酒店附近有個鐘樓高塔景區,一邊是煬安河環繞的綠色公園,算是繁華之地,沿著歷史悠久的高塔向外輻射一圈是烤肉店,火鍋店,涮串,和奶茶。
未開發的巷子口裡有供遊玩的旋轉木馬設備,到傍晚會亮起彩燈,吸引來小朋友,也是商家攬生意的一種手段。
梁瀧慢悠悠散步,突發奇想要去實驗高中的那條路。
從小在上海待慣了,來煬安發現這座城市雖小,但五臟俱全。
走到十字路口,綠燈亮了,抬頭,看見對面人行道上的邵蔻,順著她的視線,是一個穿高中校服的男生。

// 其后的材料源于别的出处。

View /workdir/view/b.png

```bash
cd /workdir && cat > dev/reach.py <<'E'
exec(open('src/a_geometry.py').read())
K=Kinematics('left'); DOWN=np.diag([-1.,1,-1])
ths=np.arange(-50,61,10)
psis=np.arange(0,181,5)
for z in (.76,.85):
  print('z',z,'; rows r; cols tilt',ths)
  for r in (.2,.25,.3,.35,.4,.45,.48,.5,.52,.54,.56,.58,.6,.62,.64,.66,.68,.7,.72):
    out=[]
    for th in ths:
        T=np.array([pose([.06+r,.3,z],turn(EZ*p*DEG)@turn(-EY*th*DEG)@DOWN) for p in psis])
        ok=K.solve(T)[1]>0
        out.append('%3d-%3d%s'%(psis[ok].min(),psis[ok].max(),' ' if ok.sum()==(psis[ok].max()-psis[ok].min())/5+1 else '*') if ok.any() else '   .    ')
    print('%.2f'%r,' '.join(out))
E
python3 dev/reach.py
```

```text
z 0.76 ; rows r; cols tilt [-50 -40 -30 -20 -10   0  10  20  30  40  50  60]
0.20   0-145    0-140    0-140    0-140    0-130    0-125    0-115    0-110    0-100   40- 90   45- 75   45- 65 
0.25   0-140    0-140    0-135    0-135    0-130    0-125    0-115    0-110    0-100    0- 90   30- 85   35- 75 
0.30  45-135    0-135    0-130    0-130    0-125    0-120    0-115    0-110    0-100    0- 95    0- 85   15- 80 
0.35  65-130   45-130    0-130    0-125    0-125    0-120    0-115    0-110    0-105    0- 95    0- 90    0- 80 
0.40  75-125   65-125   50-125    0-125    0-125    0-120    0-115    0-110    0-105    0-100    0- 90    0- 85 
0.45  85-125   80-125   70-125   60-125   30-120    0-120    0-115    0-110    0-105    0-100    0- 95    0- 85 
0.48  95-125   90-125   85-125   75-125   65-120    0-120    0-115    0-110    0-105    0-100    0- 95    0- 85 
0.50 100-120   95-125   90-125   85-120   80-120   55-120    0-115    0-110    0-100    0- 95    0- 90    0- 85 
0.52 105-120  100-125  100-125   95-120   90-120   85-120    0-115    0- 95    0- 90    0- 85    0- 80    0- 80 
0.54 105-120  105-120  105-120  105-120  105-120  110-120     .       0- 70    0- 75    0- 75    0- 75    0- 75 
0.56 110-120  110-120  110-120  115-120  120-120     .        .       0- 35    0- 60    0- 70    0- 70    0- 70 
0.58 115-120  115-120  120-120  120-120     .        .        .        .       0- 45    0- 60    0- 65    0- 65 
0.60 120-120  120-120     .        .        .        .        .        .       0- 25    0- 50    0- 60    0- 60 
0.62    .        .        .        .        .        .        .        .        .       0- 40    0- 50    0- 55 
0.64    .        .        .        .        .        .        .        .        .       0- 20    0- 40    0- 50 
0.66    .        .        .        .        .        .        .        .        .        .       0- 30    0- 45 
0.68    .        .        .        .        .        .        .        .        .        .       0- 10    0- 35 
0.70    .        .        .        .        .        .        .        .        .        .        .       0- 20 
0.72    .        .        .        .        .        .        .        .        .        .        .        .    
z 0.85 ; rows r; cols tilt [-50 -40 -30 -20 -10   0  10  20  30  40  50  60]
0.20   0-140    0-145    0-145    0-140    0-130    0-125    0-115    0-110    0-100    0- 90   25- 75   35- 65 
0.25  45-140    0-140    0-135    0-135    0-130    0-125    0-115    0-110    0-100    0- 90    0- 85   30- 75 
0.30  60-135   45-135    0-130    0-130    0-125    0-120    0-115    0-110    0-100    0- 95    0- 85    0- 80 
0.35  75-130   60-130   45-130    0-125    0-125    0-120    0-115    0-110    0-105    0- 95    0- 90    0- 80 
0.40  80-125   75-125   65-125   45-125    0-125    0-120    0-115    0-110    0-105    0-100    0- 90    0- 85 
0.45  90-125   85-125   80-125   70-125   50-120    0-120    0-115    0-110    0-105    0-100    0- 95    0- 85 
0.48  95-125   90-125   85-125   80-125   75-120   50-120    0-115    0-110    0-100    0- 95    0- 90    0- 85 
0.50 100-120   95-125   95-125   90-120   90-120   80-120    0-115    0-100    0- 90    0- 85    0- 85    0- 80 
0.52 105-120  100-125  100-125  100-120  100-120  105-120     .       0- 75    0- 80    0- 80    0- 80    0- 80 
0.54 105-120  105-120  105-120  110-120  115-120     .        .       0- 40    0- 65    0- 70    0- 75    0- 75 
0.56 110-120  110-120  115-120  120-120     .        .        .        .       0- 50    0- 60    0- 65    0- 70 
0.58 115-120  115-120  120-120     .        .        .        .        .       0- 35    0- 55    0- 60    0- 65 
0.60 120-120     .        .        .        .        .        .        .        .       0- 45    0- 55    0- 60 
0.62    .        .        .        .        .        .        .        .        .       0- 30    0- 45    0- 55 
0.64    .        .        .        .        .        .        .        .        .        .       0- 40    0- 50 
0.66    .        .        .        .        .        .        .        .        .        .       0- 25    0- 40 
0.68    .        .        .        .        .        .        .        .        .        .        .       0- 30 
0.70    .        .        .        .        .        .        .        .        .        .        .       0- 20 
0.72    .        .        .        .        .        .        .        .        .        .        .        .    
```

她目光緊隨,高中生已經走遠,她還在原處愣神,綠燈又變成紅燈。
梁瀧不禁想到她那句「目前沒有戀愛的打算」,合著這心儀的對象偏年輕化。
他發去一條消息,果不其然,看到她驚呆的表情。
梁瀧能來,她自然是喜出望外的,不置可否的是也影響到她當晚的睡眠。
她失眠向許易求救,許易夜貓子,凌晨正是她夜生活的開始,「還能因為什麼,想追你唄,這不一路追來了嗎。」
這下弄的邵蔻更睡不著了,像聽了什麼驚悚故事。
前天晚上沒睡好的報應是早上鬧鐘響了兩遍都沒聽到,最後許易一通電話打過來叫她起床,「我就知道你起不來,你今天早上有那什麼什麼會,你別遲到了。」
許易熬夜到天亮,這會到了睡覺的時間,聽著邵蔻那邊掀被子,穿鞋趿拉的步音,確定她起床了,才掛電話。
會場外的男人女人們都是清一色的正裝,胸前掛著藍色證件。她翻包找著自己的,身後傳來梁瀧的聲音:「一起的。」
他的藍色工牌遞過來,上面印著張證件照,男人白襯衫,唇線平直,一身正裝襯的眼神很冷,印著梁瀧兩個字。
工作人員一看,回以笑臉。
進了會場,邵蔻或多或少感覺到注目禮,「你有沒有覺得他們在看什麼,是因為我是被別人帶進來的?」
「別人?」梁瀧側重點在這兩個字上。
「是呀,被你帶進來的。」
「不會有人知道。」
她揚揚脖子上的小牌:「看,我也有。」
他一笑:「嗯,看見了。」
一行穿西裝的男人偶爾回頭,看的是大門的方向,邵蔻奇怪地回頭,大門緊閉,「今天這場會上肯定有大人物來。」
一家電力公司的企業代表看到梁瀧,遠遠地打了個招呼,梁瀧也頷首點頭。